Zieliński: Cieszę się, że po 24 latach wróciłem do Korony Kielce
Zieliński na stanowisku trenera Korony zastąpił Kamila Kuzerę, z którym rozwiązano umowę już po dwóch kolejkach tego sezonu. To druga przygoda 63-letniego szkoleniowca z tym klubem. Kielecki zespół prowadził w rundzie jesiennej sezonu 2000/2001, kiedy Korona występowała w trzeciej lidze.
"Cieszę się, że po 24 latach wróciłem do Kielc, historia zatoczyła koło. Teraz sytuacja się jednak zmieniła. Korona gra w ekstraklasie i zrobię wszystko, aby ten zespół się rozwijał i grał fajną piłkę, a kibice byli z niego zadowoleni” - powiedział nowy trener kieleckiej drużyny podczas środowej konferencji prasowej. Dodał, że nad propozycją władz Korony nie zastanawiał się długo.
"W Kielcach mam wielu znajomych i przyjaciół, dobrze wspominam poprzednią pracę w tym klubie. Nie trzeba było mnie długo przekonywać. Korona to dobry zespół, powstaje tutaj fajny projekt i to było bardzo istotne przy podjęciu tej decyzji" - nie ukrywał Zieliński.
Zaznaczył, że nie powinien mieć większych problemów z wejściem do drużyny.
"Znam paru zawodników.
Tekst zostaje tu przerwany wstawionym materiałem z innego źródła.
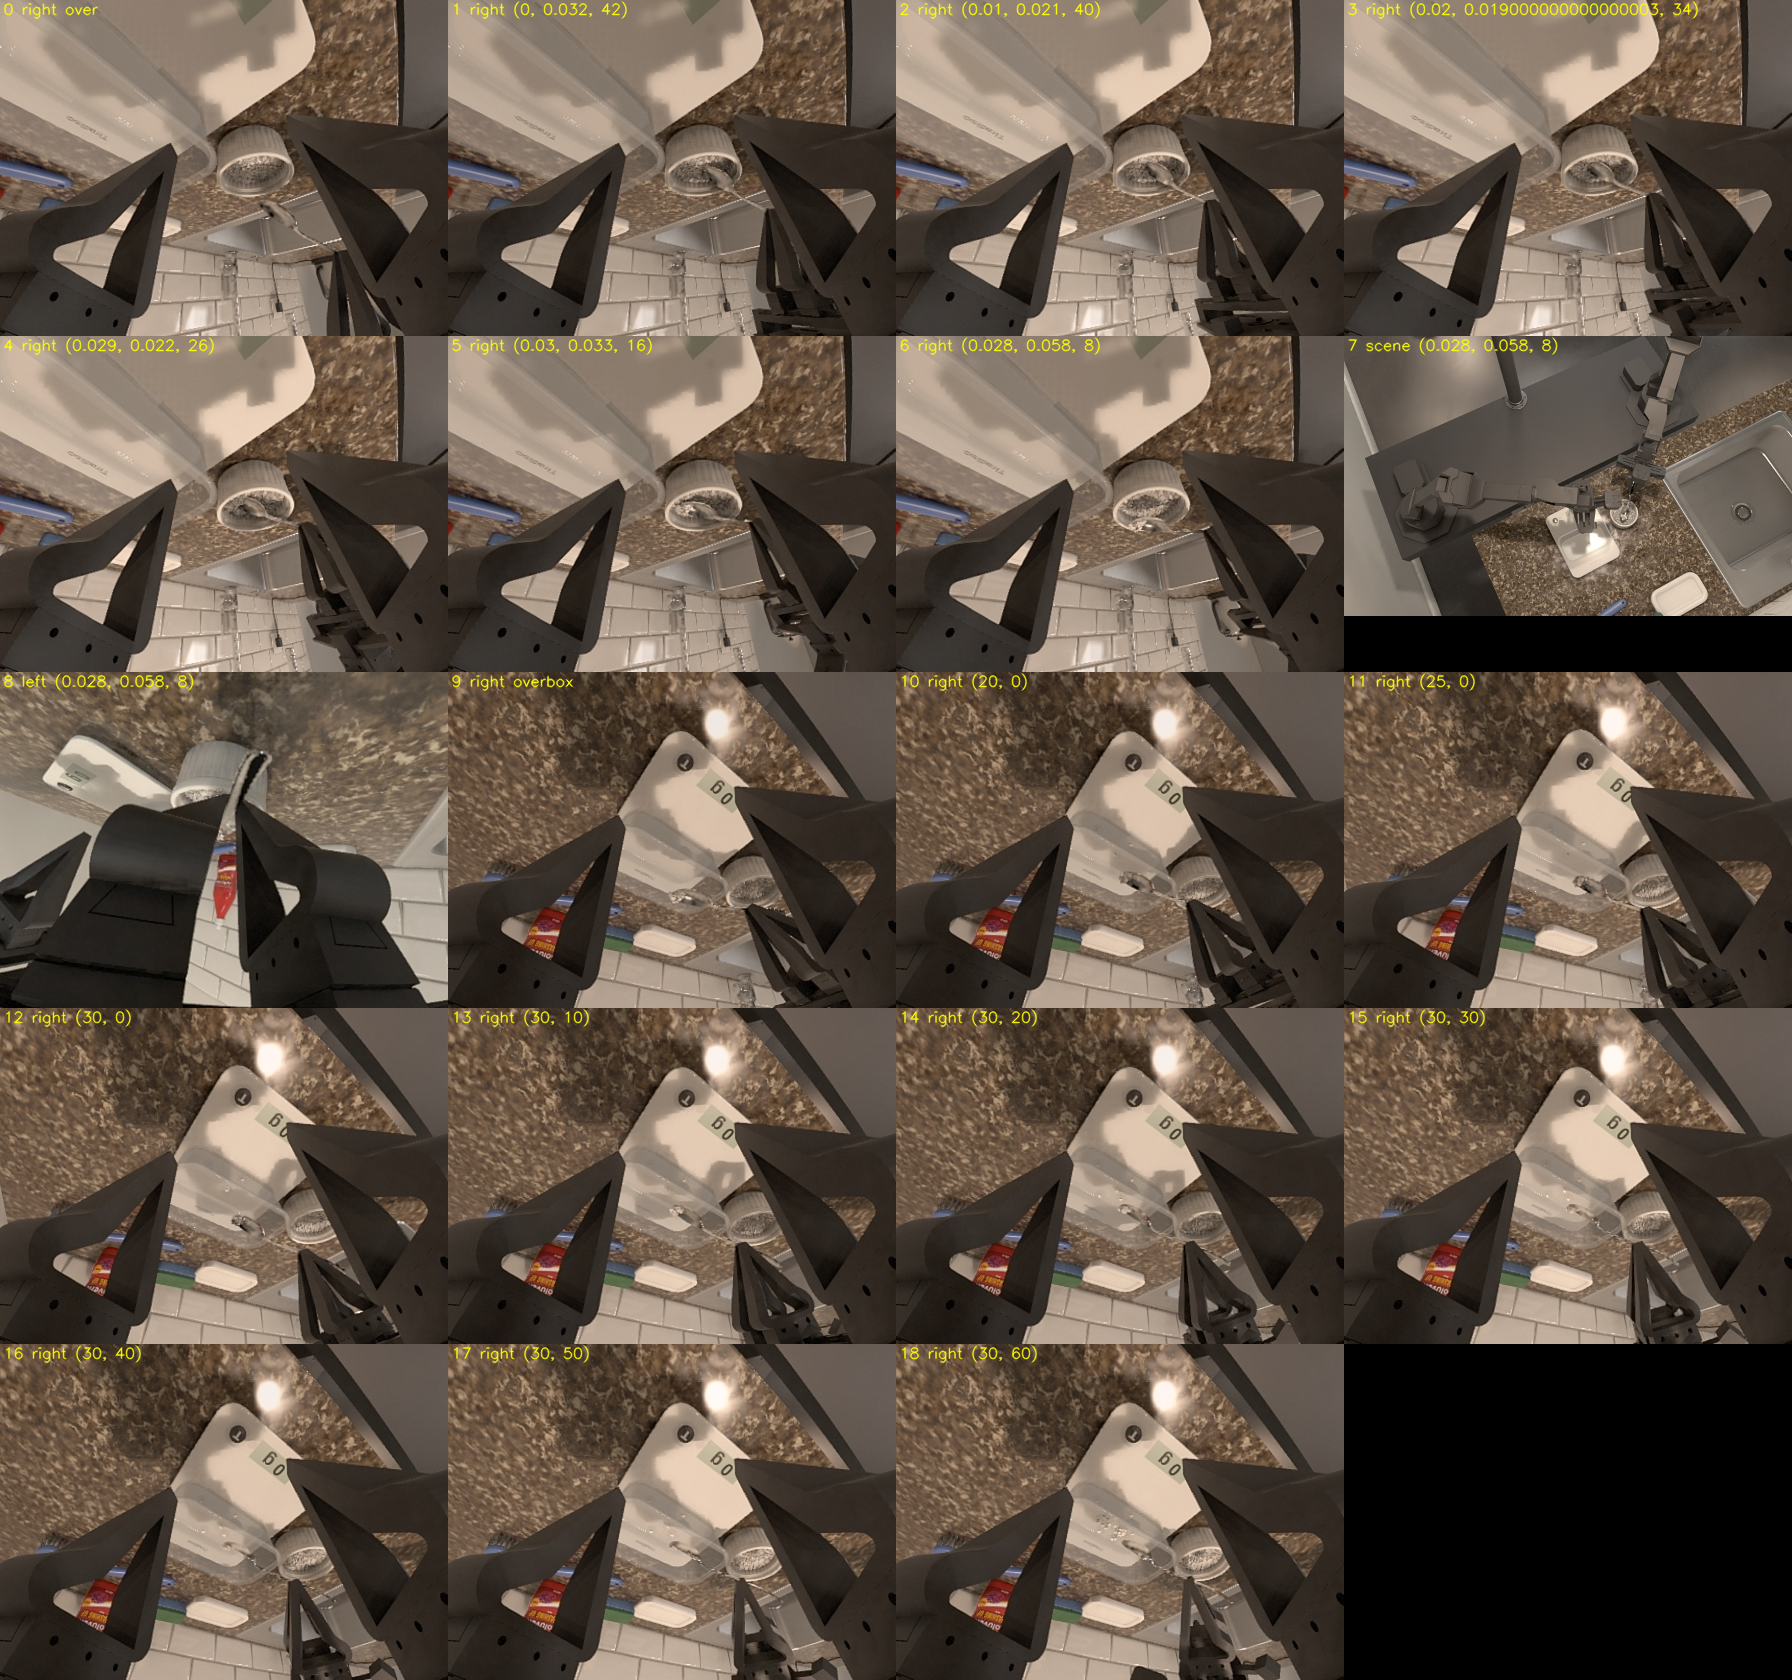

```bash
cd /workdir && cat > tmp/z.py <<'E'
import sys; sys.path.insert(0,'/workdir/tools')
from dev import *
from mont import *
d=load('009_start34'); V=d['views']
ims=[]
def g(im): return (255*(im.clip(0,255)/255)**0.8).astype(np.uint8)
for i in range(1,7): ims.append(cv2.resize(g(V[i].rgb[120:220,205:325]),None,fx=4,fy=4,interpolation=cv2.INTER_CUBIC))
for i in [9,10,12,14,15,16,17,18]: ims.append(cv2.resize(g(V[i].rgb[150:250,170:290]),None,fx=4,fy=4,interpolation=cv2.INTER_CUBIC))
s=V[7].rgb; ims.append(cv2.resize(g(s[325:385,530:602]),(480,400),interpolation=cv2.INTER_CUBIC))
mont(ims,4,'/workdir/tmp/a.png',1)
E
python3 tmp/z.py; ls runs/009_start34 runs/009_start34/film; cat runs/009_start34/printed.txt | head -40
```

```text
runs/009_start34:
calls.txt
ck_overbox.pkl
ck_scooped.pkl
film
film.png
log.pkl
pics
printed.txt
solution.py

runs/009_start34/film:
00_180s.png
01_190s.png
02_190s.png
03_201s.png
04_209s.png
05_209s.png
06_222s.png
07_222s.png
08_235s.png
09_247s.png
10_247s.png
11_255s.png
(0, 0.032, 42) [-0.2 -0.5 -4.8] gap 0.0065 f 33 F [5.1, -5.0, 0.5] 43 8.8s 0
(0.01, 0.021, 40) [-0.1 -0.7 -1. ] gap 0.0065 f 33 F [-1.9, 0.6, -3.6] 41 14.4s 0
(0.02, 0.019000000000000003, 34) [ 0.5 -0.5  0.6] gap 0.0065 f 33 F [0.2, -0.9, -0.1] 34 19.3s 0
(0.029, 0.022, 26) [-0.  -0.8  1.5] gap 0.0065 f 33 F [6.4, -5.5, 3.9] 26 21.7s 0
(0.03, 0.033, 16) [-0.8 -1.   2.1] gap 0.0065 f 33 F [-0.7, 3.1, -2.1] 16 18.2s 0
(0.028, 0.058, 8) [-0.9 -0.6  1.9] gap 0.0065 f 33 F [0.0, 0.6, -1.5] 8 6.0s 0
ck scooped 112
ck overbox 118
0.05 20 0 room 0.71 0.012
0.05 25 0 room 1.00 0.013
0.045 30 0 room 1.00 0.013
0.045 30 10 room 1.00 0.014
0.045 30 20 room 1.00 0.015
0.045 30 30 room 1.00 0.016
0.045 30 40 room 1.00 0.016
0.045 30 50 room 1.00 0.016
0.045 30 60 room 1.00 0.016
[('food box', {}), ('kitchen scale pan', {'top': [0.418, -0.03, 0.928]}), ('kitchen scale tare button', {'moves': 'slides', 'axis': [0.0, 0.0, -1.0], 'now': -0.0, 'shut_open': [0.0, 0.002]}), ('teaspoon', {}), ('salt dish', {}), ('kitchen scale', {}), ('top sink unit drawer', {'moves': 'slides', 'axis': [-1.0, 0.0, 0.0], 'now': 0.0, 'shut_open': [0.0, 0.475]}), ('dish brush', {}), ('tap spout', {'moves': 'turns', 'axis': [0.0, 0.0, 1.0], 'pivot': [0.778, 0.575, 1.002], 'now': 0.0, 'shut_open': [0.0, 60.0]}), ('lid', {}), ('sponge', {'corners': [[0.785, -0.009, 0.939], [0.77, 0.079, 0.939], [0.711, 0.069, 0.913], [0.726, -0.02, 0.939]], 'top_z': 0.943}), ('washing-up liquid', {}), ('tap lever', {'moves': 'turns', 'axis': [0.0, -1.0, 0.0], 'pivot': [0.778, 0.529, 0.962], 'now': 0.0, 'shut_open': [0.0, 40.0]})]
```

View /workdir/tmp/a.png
Z Miłoszem Trojakiem i Piotrem Malarczykiem pracowałem już wcześniej. Pozostałych znam z boiska. Wielu młodych chłopaków, to duży plus tego zespołu. Teraz nie ma większych problemów z wchodzeniem do nowych drużyn. W Koronie nie ma zbyt wielu obcokrajowców, więc pod tym względem nie przewiduję większych problemów" - zapewnił szkoleniowiec. Dodał, że przynajmniej na razie nie przewiduje żadnych zmian w sztabie szkoleniowym Korony.
Zieliński na ławce Korony zadebiutuje w sobotę, kiedy kielczanie podejmą Cracovię. W klubie z Krakowa nowy trener zespołu z Kielc pracował od listopada 2021 do kwietnia tego roku.
"Zawsze jest dodatkowy smaczek, kiedy trener mierzy się z drużyną, w której wcześniej pracował. Ale to jest dodatkowy smaczek dla kibiców i kibiców. My skupiamy się na samym meczu i zrobimy wszystko, aby było ok" - powiedział trener Korony.